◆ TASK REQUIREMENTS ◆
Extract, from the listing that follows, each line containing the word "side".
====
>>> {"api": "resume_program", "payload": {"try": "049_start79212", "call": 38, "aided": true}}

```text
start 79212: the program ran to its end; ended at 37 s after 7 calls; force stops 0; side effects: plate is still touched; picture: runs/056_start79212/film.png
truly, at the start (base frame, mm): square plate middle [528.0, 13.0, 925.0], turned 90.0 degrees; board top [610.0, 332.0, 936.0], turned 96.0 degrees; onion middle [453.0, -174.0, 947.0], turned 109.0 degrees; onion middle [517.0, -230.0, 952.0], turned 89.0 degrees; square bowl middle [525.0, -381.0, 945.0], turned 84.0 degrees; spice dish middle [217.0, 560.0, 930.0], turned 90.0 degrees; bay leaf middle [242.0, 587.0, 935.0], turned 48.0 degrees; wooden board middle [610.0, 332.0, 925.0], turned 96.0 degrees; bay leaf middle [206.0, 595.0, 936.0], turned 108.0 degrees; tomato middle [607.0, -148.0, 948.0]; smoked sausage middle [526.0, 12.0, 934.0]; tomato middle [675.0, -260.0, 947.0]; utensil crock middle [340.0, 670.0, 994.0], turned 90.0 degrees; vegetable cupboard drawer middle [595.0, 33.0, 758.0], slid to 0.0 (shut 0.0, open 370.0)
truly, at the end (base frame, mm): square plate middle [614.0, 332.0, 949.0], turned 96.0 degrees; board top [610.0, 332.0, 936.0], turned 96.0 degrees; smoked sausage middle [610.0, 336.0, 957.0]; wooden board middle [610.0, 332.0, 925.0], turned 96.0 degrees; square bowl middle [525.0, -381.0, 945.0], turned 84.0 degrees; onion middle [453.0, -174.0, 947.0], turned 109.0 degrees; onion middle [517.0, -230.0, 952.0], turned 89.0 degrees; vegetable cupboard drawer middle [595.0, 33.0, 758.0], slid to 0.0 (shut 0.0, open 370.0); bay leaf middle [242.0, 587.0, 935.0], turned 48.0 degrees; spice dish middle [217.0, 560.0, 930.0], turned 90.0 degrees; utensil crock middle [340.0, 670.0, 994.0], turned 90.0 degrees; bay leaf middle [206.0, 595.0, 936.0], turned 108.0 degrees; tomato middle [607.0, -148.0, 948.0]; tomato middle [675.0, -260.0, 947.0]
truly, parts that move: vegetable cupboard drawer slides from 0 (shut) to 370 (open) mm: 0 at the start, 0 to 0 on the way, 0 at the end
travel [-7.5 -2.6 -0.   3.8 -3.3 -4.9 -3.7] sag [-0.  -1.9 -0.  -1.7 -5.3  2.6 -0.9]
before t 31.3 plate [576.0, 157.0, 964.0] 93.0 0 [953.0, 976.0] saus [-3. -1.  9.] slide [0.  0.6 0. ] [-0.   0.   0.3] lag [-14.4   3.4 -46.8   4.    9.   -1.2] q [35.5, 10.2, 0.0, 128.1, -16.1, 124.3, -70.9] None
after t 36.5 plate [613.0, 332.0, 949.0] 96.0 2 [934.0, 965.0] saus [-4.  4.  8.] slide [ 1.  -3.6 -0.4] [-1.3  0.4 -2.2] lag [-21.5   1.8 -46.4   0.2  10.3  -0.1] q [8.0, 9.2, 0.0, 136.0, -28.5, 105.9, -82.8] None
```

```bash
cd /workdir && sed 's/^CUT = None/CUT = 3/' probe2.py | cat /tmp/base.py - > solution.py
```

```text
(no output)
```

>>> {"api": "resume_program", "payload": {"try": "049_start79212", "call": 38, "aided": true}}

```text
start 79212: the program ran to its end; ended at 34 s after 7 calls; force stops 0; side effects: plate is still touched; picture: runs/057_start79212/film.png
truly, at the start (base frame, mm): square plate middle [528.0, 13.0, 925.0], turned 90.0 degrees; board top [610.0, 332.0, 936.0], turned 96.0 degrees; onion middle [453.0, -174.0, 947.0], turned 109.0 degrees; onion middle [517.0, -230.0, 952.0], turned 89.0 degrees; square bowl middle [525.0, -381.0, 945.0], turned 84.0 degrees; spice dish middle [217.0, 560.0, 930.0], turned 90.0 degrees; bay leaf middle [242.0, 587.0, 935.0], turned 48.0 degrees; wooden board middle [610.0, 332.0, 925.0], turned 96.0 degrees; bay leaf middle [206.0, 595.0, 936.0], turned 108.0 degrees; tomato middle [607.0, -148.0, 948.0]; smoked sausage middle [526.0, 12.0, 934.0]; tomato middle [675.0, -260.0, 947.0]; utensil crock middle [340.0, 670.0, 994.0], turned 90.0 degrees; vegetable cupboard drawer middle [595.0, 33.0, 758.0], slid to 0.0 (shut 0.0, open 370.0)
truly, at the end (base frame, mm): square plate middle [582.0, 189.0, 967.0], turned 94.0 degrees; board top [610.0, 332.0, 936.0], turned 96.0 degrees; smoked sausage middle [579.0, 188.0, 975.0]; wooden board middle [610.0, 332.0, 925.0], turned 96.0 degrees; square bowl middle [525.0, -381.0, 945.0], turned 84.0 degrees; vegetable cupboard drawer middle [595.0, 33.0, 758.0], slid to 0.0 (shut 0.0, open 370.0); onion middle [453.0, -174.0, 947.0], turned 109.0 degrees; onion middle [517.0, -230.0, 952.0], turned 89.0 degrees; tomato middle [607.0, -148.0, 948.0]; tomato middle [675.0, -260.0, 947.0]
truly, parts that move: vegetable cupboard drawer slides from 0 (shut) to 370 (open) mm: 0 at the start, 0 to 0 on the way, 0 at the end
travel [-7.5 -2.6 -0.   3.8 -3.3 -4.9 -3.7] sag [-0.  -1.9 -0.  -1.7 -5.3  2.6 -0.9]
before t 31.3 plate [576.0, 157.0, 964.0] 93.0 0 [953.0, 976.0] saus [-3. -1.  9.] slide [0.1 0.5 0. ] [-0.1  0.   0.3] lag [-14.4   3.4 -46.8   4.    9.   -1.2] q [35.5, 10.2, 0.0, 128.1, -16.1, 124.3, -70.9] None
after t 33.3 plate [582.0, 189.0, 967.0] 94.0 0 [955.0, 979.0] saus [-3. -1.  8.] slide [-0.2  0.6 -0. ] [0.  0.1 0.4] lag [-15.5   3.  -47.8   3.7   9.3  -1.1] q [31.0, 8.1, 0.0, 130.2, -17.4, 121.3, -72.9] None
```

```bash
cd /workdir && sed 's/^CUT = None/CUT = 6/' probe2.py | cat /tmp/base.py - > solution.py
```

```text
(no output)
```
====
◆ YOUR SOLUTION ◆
start 79212: the program ran to its end; ended at 37 s after 7 calls; force stops 0; side effects: plate is still touched; picture: runs/056_start79212/film.png
start 79212: the program ran to its end; ended at 34 s after 7 calls; force stops 0; side effects: plate is still touched; picture: runs/057_start79212/film.png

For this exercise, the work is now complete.